What you need to know:

Foreign resident capital gains tax

The Federal Budget has proposed a widening of assets on which foreign residents will be assessed CGT, among other measures which will impact foreign residents including a notification obligation for all foreign vendors of >$20m of shares and other equity interests in Australia.

Part IVA cases (Minerva and Mylan)

Recent cases have affirmed that a tax benefit does not itself enliven Part IVA where the transaction is clearly commercially driven.

FIRB Framework

Announcements that promise to streamline FIRB for lower risk investors and transactions.

Continuation vehicles

Continuation funds are becoming an attractive alternative for fund managers to selling valuable assets in a weak market, however planning is required to ensure an efficient outcome for investors and managers.

Victorian commercial and industrial property tax

New annual Victorian tax regime introduced for commercial and industrial property owners, commencing from 1 July 2024, whilst ending stamp duty for this category of assets.

Indirect taxes and employment tax considerations

Updates on indirect and employment-related taxes which may arise in the context of acquisitions or restructures.

What can you do?

  • Participate in the Government consultation on the "implementation details" of the new foreign resident CGT measures;
  • Maintain contemporaneous evidence of a commercial purpose when undertaking transactions to help support against a future dispute with the ATO and monitor for an appeal to the decision in Mylan;
  • Consider how FIRB changes may impact timeframes to complete new transactions;
  • Consider whether a continuation vehicle can provide an optimal solution to winding down a fund without needing to sell into a weak market;
  • Consider how Victorian CIPT may impact new transactions and project feasibility;
  • Consider whether the financial acquisition-supply rules apply in the context of share/unit purchases or sales to foreign investors;
  • Consult with tax advisors on the above matters.

Foreign Resident Capital Gains Tax (CGT)

One of the Federal Budget proposals entitled "Strengthening the foreign resident capital gains tax regime" seeks to raise $600m over the forward estimates period (2024-25 - 2027-28) from non-residents disposing of direct or indirect interests in Australian land.

Under existing law, foreign residents are taxed on gains on Taxable Australian Property (TAP), meaning, broadly, interests in Australian land, or membership interests in an entity where more than half the value of the interest is attributable to interests in Australian land), or on their Australian sourced ordinary income. Under the proposed new law (upon which Government will consult on the implementation), the types of assets that foreign residents are subject to CGT on will be broadened, the test for TAP will be amended from a point-in-time to a 365-day testing period, and foreign residents disposing of shares and other membership interests exceeding $20m in value will be required to notify the ATO prior to the transaction being executed.

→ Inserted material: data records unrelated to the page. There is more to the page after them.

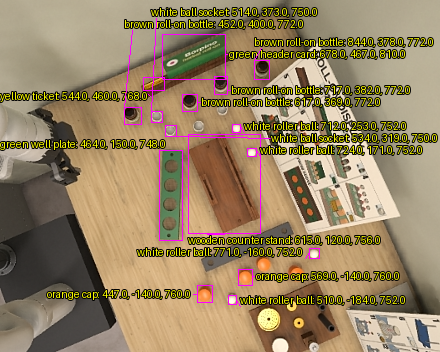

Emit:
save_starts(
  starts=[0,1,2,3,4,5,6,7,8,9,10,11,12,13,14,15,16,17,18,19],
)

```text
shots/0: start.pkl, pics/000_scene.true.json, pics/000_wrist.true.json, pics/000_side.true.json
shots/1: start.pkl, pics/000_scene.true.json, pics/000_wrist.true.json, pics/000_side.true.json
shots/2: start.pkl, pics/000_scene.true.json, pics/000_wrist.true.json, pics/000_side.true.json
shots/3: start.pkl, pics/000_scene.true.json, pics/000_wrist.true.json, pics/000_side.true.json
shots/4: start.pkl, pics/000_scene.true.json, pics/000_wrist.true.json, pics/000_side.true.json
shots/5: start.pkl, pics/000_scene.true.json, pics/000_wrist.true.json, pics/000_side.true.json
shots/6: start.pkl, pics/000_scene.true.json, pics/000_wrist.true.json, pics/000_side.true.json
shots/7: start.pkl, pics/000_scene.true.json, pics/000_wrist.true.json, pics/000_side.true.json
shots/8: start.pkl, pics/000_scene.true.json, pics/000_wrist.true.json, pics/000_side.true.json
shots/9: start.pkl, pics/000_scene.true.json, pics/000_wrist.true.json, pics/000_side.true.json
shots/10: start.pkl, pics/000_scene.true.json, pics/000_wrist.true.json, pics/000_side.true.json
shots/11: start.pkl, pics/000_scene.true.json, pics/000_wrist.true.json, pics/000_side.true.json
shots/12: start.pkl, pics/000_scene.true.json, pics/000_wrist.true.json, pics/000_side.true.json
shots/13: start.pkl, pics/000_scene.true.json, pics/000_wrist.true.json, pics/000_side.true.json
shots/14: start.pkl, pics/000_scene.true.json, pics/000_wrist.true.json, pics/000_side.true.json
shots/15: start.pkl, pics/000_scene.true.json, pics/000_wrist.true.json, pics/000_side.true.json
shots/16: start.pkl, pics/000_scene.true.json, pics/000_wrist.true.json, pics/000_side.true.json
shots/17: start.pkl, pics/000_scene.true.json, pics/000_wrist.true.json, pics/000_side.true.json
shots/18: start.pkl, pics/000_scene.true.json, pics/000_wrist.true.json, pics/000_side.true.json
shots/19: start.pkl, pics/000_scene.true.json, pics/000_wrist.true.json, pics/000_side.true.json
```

Broadening CGT asset definition

There are no details on the types of assets to which foreign resident CGT will apply under the broadened rules. The devil will, of course, be in the detail, but the new rules are expected to cover energy assets (particularly networks and renewables), data storage assets, mobile towers and other assets closely associated with land.

Notification Requirement

The ATO notification requirement is an information gathering tool, broadly requiring all foreign vendors (where the value of the equity exceeds $20m) to disclose to the ATO details of an impending exit.

For many fund managers, this has been an existing obligation already included in increasingly onerous FIRB tax conditions, but this Budget announcement codifies that obligation for most foreign PE investors into Australia, as well as for Australian fund managers advising offshore fund vehicles – and it opens the door for the ATO to disagree with the assessment of TAP, and / or dispute whether or not the gain is in fact a capital gain and not Australian-sourced ordinary income.
Further analysis of this and other measures announced in the Federal Budget can be found here.

What can you do?

  1. Participate in the Government consultation on the "implementation details" of the new measures.
  2. Review the protection afforded by applicable tax treaties, as amended by the Multilateral Convention to Implement Tax Treaty Related Measures to Prevent Base Erosion and Profit Shifting.

Part IVA Cases (Minerva and Mylan)

In Minerva Financial Group v Commissioner of Taxation [2024] FCAFC 28 (Minerva), the Full Federal Court held that Part IVA did not apply to changes in distributions policy. This followed the Federal Court decision that Part IVA did not apply to a pre-IPO restructure.

A detailed summary of the decision is here.

Key points in the Minerva decision:

  • Part IVA did not apply to the pre-IPO restructure to form a stapled group because there was strong evidence of expected commercial benefits on IPO.
  • Decision to distribute securitisation gains from a trust (at 10% WHT) rather than a company (subject to 30% tax) as part of a stapled group was insufficient to attract Part IVA. The distribution to those unitholders allowed repayment of debt and increased capital in the stapled group which was sufficient commercial justification.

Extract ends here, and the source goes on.